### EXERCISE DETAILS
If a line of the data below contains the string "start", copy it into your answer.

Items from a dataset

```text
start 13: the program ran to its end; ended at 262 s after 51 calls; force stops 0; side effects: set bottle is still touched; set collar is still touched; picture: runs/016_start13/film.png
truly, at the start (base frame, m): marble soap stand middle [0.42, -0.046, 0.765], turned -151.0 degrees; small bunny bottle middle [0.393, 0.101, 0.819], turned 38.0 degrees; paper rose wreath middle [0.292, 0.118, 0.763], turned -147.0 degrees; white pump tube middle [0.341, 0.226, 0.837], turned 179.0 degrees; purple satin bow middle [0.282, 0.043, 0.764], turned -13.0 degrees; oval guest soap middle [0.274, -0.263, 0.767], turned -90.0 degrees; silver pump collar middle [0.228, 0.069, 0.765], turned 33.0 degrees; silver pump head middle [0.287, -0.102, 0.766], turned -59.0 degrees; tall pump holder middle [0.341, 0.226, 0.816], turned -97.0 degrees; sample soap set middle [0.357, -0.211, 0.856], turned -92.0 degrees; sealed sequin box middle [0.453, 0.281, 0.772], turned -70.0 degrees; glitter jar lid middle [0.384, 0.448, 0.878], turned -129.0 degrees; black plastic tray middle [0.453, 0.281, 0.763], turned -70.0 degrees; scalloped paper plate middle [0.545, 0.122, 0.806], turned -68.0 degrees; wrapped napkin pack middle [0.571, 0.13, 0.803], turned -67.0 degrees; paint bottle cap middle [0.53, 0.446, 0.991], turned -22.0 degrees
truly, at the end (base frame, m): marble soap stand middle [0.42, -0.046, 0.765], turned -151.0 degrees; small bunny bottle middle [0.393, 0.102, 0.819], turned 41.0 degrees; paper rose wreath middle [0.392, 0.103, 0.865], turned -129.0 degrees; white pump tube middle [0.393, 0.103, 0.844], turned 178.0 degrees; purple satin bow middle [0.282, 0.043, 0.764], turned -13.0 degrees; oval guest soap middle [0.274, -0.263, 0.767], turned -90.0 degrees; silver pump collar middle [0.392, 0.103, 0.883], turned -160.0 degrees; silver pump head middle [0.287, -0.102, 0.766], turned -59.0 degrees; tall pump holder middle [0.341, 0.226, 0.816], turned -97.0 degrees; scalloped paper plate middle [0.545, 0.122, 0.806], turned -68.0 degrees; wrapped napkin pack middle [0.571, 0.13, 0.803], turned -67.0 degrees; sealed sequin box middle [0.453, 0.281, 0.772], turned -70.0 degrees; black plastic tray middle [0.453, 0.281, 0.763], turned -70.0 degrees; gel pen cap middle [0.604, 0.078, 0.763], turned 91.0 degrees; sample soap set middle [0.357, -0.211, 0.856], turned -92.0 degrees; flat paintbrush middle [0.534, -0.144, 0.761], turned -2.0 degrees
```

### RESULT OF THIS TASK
start 13: the program ran to its end; ended at 262 s after 51 calls; force stops 0; side effects: set bottle is still touched; set collar is still touched; picture: runs/016_start13/film.png
truly, at the start (base frame, m): marble soap stand middle [0.42, -0.046, 0.765], turned -151.0 degrees; small bunny bottle middle [0.393, 0.101, 0.819], turned 38.0 degrees; paper rose wreath middle [0.292, 0.118, 0.763], turned -147.0 degrees; white pump tube middle [0.341, 0.226, 0.837], turned 179.0 degrees; purple satin bow middle [0.282, 0.043, 0.764], turned -13.0 degrees; oval guest soap middle [0.274, -0.263, 0.767], turned -90.0 degrees; silver pump collar middle [0.228, 0.069, 0.765], turned 33.0 degrees; silver pump head middle [0.287, -0.102, 0.766], turned -59.0 degrees; tall pump holder middle [0.341, 0.226, 0.816], turned -97.0 degrees; sample soap set middle [0.357, -0.211, 0.856], turned -92.0 degrees; sealed sequin box middle [0.453, 0.281, 0.772], turned -70.0 degrees; glitter jar lid middle [0.384, 0.448, 0.878], turned -129.0 degrees; black plastic tray middle [0.453, 0.281, 0.763], turned -70.0 degrees; scalloped paper plate middle [0.545, 0.122, 0.806], turned -68.0 degrees; wrapped napkin pack middle [0.571, 0.13, 0.803], turned -67.0 degrees; paint bottle cap middle [0.53, 0.446, 0.991], turned -22.0 degrees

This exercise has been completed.